A supplemental biologics license application for the combination of pembrolizumab and axitinib has received a priority review designation from the FDA as a frontline treatment for patients with advanced renal cell carcinoma, primarily based on data from the phase III KEYNOTE-426 study.
Roger M. Perlmutter, MD, PhD
A supplemental biologics license application (sBLA) for the combination of pembrolizumab (Keytruda) and axitinib (Inlyta) has received a priority review designation from the FDA as a frontline treatment for patients with advanced renal cell carcinoma (RCC), primarily based on data from the phase III KEYNOTE-426 study.1
Results from the study demonstrated that the frontline combination significantly improved progression-free and overall survival (OS) compared with sunitinib (Sutent) in patients with advanced RCC. Pembrolizumab/axitinib led to a 47% reduction in the risk of death versus sunitinib (HR, 0.53; 95% CI, 0.38-0.74;P<.0001).2
The sBLA also included data from the phase Ib KEYNOTE-035 trial, which also evaluated the combination in patients with advanced disease. In results from that trial, the combination had a tolerable safety profile and elicited a 73% objective response rate (ORR) in this patient population.3
Under the Prescription Drug User Fee Act, the FDA is expected to make a decision on the sBLA by June 20, 2019.
“Many patients with advanced renal cell carcinoma face a poor prognosis and there remains a need for new and effective treatment options in the first-line setting,” said Roger M. Perlmutter, MD, PhD, president, Merck Research Laboratories. “KEYNOTE-426 demonstrated that an antiPD-1 combination therapy significantly improved overall survival and progression-free survival versus sunitinib in the first-line treatment of advanced renal cell carcinoma. We look forward to working with the FDA to bring this Keytruda combination to patients.”

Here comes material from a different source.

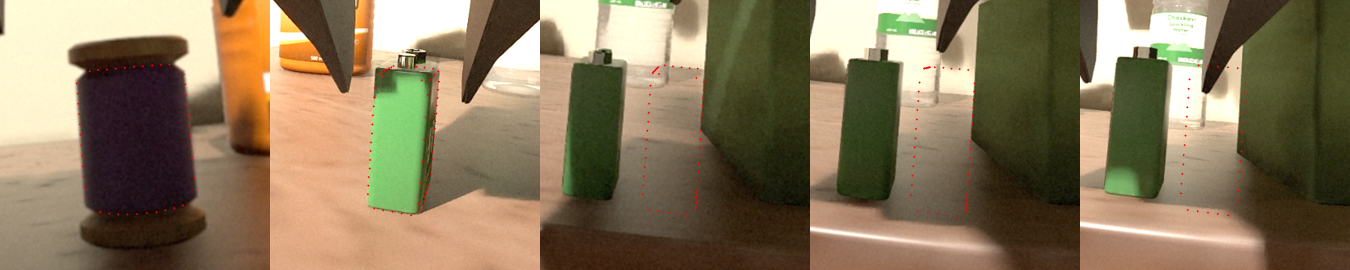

In the open-label KEYNOTE-426 study (NCT02853331), 861 patients with newly diagnosed or recurrent stage IV clear cell RCC were randomized 1:1 to receive pembrolizumab at 200 mg intravenously every 3 weeks for up to 35 cycles plus axitinib at 5 mg orally twice daily or sunitinib at 50 mg orally once daily for the first 4 weeks of each 6-week cycle. Treatment was administered until disease progression, unacceptable toxicity, or if patients dropped out of the trial.
The median age was 62; 73% of patients were male and 27% were female. Patients were stratified by geographic region and by International Metastatic Renal Cell Carcinoma Database Consortium risk group as having favorable-, intermediate-, or poor-risk disease.
The coprimary endpoints were OS and PFS; secondary endpoints were ORR, duration of response (DOR), patient-reported outcomes, and safety.
To be eligible for enrollment, patients had no prior systemic treatment for advanced disease, had a Karnofsky performance status ≥70, measurable disease per RECIST v1.1 criteria, provision of a tumor sample for biomarker assessment, and adequate organ function.
At a median follow-up of 12.8 months, results showed that the median OS was not reached in either arm. The median progression-free survival (PFS) was 15.1 months (range, 12.6-17.7) for pembrolizumab/axitinib and 11.1 months (range, 8.7-12.5) with sunitinib. With the combination, there was a 31% reduction in the risk of disease progression (HR, 0.69; 95% CI, 0.57-0.84;P= .0001).
The 12- and 18-month OS rates were higher with pembrolizumab/axitinib than sunitinib, at 89.9% versus 78.3% and 82.3% versus 72.1%, respectively. The 12-month and 18-month PFS rates were also higher with pembrolizumab and axitinib (59.6% and 41.1%) compared with sunitinib (46.2% and 32.9%). The survival benefits were observed irrespective of PD-L1 status or risk group.
Additionally, the ORR was 59.3% (95% CI, 54.5-63.9) with the combination and 35.7% (95% CI, 31.1-40.4) with sunitinib (P<.0001). The median DOR was not reached (range, 1.4+ to 18.2+) in the pembrolizumab/axitinib arm and was 15.2 months (1.1+ to 15.4+) for sunitinib. Treatment is ongoing in 59.0% of patients on the immunotherapy/TKI arm and in 43.1% of those on the sunitinib arm.
Regarding safety, the incidence of all-grade adverse events (AEs) was comparable between the 2 arms, at 96.3% with the combination and 97.6% with sunitinib. Grade 3 to 5 AEs were higher with pembrolizumab/axitinib (62.9%) versus sunitinib (58.1%). A total of 0.9% of AEs led to death in the combination arm versus 1.6% in the sunitinib arm.
Moreover, 25.9% of patients who were treated with pembrolizumab/axitinib discontinued treatment of either drug, compared with 10.1% of patients who discontinued sunitinib. A total 8.2% of patients discontinued treatment with both pembrolizumab and axitinib.